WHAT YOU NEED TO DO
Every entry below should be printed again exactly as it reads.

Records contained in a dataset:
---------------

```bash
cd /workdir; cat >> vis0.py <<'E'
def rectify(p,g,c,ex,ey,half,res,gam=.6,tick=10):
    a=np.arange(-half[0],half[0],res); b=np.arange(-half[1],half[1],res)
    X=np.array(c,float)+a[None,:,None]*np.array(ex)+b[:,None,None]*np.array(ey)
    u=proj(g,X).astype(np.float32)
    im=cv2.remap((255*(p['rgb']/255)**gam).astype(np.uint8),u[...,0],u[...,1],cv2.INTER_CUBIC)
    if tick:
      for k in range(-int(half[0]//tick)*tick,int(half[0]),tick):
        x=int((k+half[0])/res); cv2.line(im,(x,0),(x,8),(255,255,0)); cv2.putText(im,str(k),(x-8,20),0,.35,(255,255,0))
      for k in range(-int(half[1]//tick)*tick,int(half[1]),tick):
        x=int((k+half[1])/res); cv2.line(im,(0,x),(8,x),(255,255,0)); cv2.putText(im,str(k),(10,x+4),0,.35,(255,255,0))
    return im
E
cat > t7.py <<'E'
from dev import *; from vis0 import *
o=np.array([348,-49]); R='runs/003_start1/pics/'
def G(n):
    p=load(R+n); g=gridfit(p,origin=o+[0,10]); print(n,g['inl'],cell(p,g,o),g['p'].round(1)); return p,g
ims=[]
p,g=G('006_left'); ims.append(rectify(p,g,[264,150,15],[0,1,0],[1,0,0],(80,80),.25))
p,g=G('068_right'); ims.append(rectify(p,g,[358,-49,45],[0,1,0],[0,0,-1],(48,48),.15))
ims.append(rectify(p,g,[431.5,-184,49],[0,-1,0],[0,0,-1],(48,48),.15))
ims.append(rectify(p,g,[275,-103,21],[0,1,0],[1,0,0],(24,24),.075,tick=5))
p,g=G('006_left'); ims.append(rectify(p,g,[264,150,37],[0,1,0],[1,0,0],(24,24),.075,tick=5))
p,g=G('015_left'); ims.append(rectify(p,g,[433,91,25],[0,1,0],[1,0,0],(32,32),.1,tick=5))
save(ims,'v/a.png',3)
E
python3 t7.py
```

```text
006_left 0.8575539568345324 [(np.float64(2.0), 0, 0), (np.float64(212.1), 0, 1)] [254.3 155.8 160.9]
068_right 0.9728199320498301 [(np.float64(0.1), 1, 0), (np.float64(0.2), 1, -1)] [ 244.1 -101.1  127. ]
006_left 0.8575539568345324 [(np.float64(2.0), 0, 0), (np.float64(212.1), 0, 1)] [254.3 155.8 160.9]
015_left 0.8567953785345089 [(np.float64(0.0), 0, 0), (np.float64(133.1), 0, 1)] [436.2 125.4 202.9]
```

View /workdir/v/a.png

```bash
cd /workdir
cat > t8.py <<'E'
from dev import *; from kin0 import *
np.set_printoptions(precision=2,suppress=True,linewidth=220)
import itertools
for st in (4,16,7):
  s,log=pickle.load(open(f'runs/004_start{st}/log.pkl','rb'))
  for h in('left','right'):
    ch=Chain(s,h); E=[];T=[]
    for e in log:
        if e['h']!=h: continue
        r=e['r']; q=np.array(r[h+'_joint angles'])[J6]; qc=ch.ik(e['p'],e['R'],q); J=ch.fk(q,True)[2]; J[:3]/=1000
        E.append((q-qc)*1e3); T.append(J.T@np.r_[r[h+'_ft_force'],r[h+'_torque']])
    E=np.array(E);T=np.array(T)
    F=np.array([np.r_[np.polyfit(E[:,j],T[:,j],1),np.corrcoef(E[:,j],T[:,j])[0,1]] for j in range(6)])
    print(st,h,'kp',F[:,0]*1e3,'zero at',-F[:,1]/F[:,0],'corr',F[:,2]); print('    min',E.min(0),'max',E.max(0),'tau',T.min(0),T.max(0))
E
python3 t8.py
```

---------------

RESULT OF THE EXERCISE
```bash
cd /workdir; cat >> vis0.py <<'E'
def rectify(p,g,c,ex,ey,half,res,gam=.6,tick=10):
    a=np.arange(-half[0],half[0],res); b=np.arange(-half[1],half[1],res)
    X=np.array(c,float)+a[None,:,None]*np.array(ex)+b[:,None,None]*np.array(ey)
    u=proj(g,X).astype(np.float32)
    im=cv2.remap((255*(p['rgb']/255)**gam).astype(np.uint8),u[...,0],u[...,1],cv2.INTER_CUBIC)
    if tick:
      for k in range(-int(half[0]//tick)*tick,int(half[0]),tick):
        x=int((k+half[0])/res); cv2.line(im,(x,0),(x,8),(255,255,0)); cv2.putText(im,str(k),(x-8,20),0,.35,(255,255,0))
      for k in range(-int(half[1]//tick)*tick,int(half[1]),tick):
        x=int((k+half[1])/res); cv2.line(im,(0,x),(8,x),(255,255,0)); cv2.putText(im,str(k),(10,x+4),0,.35,(255,255,0))
    return im
E
cat > t7.py <<'E'
from dev import *; from vis0 import *
o=np.array([348,-49]); R='runs/003_start1/pics/'
def G(n):
    p=load(R+n); g=gridfit(p,origin=o+[0,10]); print(n,g['inl'],cell(p,g,o),g['p'].round(1)); return p,g
ims=[]
p,g=G('006_left'); ims.append(rectify(p,g,[264,150,15],[0,1,0],[1,0,0],(80,80),.25))
p,g=G('068_right'); ims.append(rectify(p,g,[358,-49,45],[0,1,0],[0,0,-1],(48,48),.15))
ims.append(rectify(p,g,[431.5,-184,49],[0,-1,0],[0,0,-1],(48,48),.15))
ims.append(rectify(p,g,[275,-103,21],[0,1,0],[1,0,0],(24,24),.075,tick=5))
p,g=G('006_left'); ims.append(rectify(p,g,[264,150,37],[0,1,0],[1,0,0],(24,24),.075,tick=5))
p,g=G('015_left'); ims.append(rectify(p,g,[433,91,25],[0,1,0],[1,0,0],(32,32),.1,tick=5))
save(ims,'v/a.png',3)
E
python3 t7.py
```

```text
006_left 0.8575539568345324 [(np.float64(2.0), 0, 0), (np.float64(212.1), 0, 1)] [254.3 155.8 160.9]
068_right 0.9728199320498301 [(np.float64(0.1), 1, 0), (np.float64(0.2), 1, -1)] [ 244.1 -101.1  127. ]
006_left 0.8575539568345324 [(np.float64(2.0), 0, 0), (np.float64(212.1), 0, 1)] [254.3 155.8 160.9]
015_left 0.8567953785345089 [(np.float64(0.0), 0, 0), (np.float64(133.1), 0, 1)] [436.2 125.4 202.9]
```

View /workdir/v/a.png

```bash
cd /workdir
cat > t8.py <<'E'
from dev import *; from kin0 import *
np.set_printoptions(precision=2,suppress=True,linewidth=220)
import itertools
for st in (4,16,7):
  s,log=pickle.load(open(f'runs/004_start{st}/log.pkl','rb'))
  for h in('left','right'):
    ch=Chain(s,h); E=[];T=[]
    for e in log:
        if e['h']!=h: continue
        r=e['r']; q=np.array(r[h+'_joint angles'])[J6]; qc=ch.ik(e['p'],e['R'],q); J=ch.fk(q,True)[2]; J[:3]/=1000
        E.append((q-qc)*1e3); T.append(J.T@np.r_[r[h+'_ft_force'],r[h+'_torque']])
    E=np.array(E);T=np.array(T)
    F=np.array([np.r_[np.polyfit(E[:,j],T[:,j],1),np.corrcoef(E[:,j],T[:,j])[0,1]] for j in range(6)])
    print(st,h,'kp',F[:,0]*1e3,'zero at',-F[:,1]/F[:,0],'corr',F[:,2]); print('    min',E.min(0),'max',E.max(0),'tau',T.min(0),T.max(0))
E
python3 t8.py
```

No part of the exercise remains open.